Saviano presenta Educazione Siberiana su Repubblica
«Ho incontrato Lilin nella stanza anonima di un hotel milanese. Corpo minuto ma tonico, viso slavo, colori chiari, occhi luminosi. Parla un italiano preciso, impastato con una cadenza slava unita a un accento piemontese». Roberto Saviano sul quotidiano ”La Repubblica” il 3 aprile tiene a battesimo l’ex “criminale onesto” Nicolai Lilin, autore di “Educazione Siberiana”. Saviano confessa di esserne rimasto affascinato, dopo aver apprezzato il suo libro: una sconvolgente autobiografia, ambientata in un ghetto criminale dell’ex Urss dove la comunità dei fuorilegge siberiani imponeva, a modo suo, un sistema etico. «Volevo raccontare storie che rischiavano di perdersi, che conoscono in pochi», spiega Nicolai. «Le storie della mia gente, distrutta dal capitalismo di oggi: gente che aveva regole sacre, che viveva con dei valori».

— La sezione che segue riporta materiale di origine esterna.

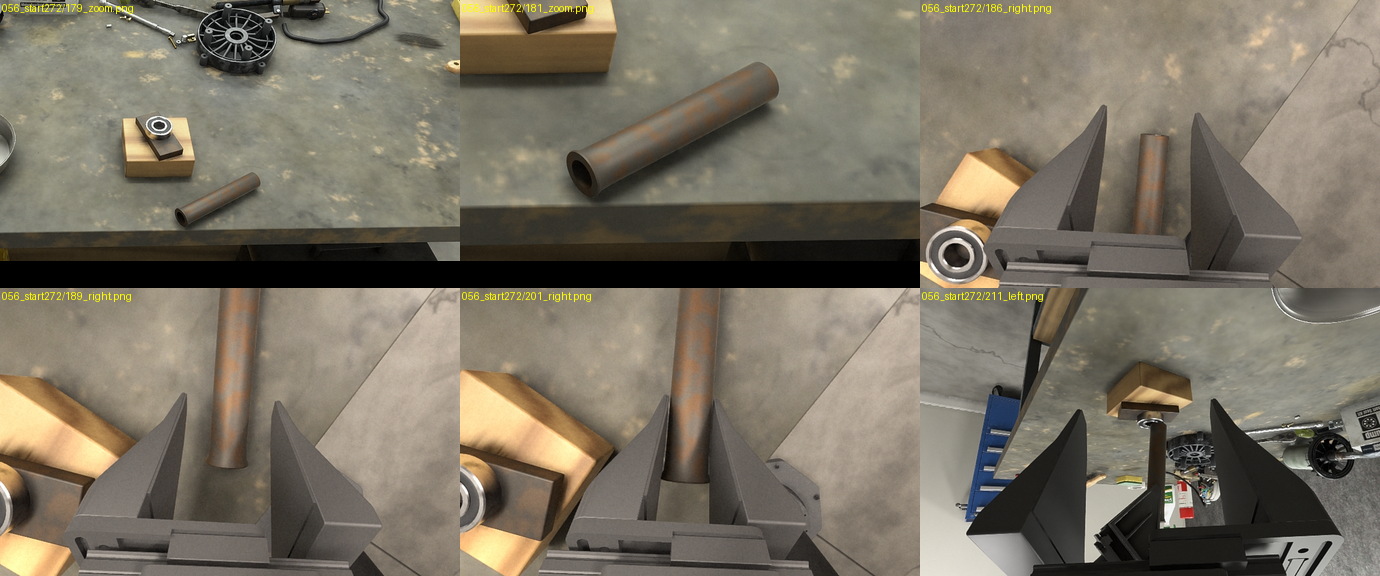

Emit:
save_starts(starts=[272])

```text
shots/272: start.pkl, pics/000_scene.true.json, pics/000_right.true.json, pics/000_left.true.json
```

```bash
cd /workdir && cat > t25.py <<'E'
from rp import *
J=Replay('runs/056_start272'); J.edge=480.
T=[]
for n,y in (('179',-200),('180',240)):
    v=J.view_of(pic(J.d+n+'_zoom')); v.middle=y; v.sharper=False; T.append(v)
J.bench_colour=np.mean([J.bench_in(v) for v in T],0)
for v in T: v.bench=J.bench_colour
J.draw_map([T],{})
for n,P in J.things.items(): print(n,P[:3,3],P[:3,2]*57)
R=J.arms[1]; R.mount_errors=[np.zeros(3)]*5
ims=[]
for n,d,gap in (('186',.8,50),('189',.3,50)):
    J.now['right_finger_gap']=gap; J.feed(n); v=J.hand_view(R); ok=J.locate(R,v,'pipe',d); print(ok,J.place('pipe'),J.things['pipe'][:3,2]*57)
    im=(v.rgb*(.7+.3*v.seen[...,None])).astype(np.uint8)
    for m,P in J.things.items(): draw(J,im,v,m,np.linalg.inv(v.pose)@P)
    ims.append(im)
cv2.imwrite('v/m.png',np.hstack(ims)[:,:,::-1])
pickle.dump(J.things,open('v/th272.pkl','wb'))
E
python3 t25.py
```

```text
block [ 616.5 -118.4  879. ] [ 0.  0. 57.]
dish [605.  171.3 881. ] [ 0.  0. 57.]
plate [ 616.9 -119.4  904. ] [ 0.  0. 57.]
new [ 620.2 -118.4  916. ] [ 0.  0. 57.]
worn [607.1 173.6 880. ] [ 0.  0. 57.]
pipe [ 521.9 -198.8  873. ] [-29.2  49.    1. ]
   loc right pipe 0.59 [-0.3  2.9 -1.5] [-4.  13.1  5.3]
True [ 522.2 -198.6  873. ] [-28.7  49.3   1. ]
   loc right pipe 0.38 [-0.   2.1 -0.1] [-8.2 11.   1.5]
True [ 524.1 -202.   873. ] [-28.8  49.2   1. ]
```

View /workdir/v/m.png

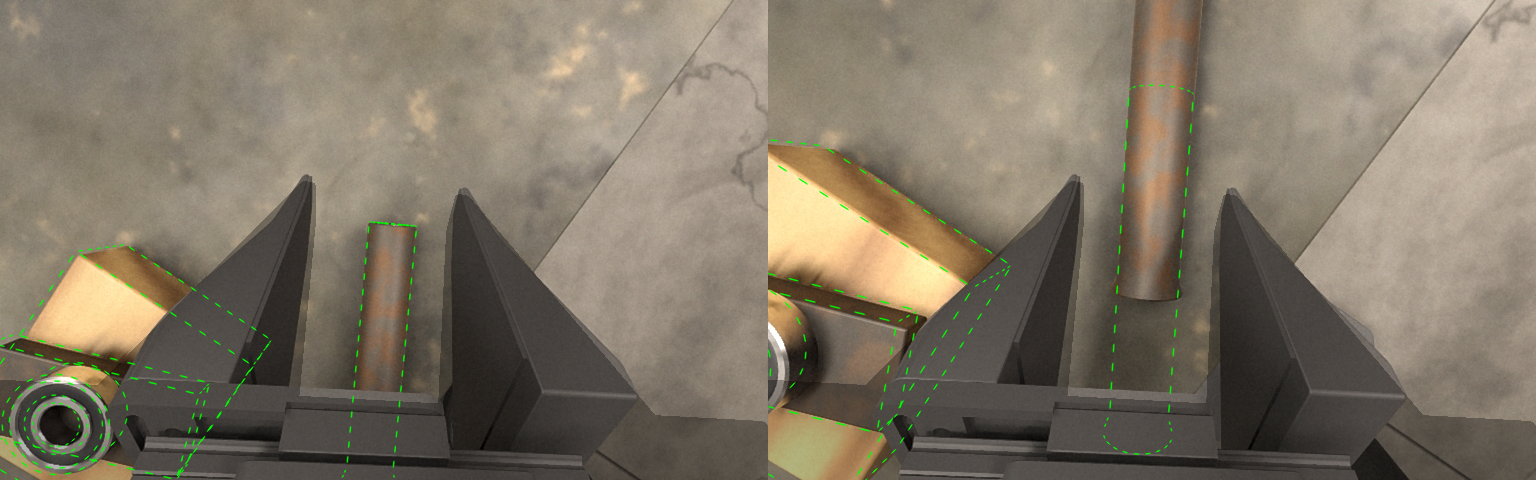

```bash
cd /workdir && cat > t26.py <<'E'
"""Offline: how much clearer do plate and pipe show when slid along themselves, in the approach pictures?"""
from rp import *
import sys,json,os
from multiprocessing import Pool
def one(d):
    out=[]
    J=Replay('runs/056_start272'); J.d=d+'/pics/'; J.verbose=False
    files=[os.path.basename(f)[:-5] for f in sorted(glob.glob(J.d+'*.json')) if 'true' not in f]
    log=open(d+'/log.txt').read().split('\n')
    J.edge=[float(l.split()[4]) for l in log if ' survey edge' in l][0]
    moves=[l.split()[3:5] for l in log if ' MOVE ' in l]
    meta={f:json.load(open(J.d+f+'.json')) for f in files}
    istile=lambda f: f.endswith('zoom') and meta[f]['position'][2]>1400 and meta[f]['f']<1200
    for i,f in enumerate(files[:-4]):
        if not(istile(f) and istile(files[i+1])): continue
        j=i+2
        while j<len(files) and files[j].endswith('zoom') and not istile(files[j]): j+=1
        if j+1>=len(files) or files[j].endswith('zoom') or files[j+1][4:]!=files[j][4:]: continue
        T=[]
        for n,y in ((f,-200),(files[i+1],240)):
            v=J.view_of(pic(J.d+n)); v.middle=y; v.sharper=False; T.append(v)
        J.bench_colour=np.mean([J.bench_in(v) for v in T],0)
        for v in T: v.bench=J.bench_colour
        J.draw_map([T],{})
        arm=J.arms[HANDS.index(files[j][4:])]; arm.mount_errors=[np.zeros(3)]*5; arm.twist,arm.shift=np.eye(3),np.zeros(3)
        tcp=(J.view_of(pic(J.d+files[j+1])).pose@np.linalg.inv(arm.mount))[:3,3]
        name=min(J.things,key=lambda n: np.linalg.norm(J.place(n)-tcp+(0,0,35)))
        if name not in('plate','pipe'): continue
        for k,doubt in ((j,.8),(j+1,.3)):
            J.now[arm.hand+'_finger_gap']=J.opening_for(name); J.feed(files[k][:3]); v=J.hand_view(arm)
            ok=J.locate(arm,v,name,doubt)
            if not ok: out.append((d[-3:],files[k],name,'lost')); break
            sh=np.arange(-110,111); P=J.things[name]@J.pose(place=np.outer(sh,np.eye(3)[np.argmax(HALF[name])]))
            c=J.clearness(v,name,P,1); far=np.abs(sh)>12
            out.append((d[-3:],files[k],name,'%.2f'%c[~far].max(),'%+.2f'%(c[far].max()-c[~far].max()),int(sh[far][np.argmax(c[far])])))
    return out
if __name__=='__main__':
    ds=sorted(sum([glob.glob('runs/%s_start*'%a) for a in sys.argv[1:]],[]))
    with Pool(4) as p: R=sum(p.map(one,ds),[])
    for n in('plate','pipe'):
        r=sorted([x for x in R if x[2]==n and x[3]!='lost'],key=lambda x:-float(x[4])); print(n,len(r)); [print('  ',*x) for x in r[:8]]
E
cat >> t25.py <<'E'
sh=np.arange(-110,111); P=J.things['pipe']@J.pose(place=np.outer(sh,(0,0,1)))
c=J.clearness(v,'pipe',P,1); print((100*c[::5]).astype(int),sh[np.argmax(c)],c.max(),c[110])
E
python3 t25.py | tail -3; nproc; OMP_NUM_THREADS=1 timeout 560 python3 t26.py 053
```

“Educazione Siberiana”, assicura Saviano, è «un romanzo come se ne leggono pochi, che racconta di un mondo scomparso, quello degli Urka siberiani, la comunità di criminali
deportata da Stalin al confine con l’attuale Moldavia, in una terra di nessuno che è la Transnistria». Per leggere questo libro, avverte l’autore di “Gomorra”, «bisogna prepararsi a dimenticare le categorie di bene e di male così come le percepiamo, lasciar perdere i sentimenti come li abbiamo costruiti dentro la nostra anima. Bisogna star lì: leggere e basta». Non ci si aspetti un libro sulla mafia russa, né un trattato sul crimine, né alleanze tra clan, imperi economici, faide e sparatorie. «È il contrario. È un romanzo che racconta di un popolo scomparso, di una tradizione guerriera che Nicolai conservava dentro di sé e che non riusciva più a tacere».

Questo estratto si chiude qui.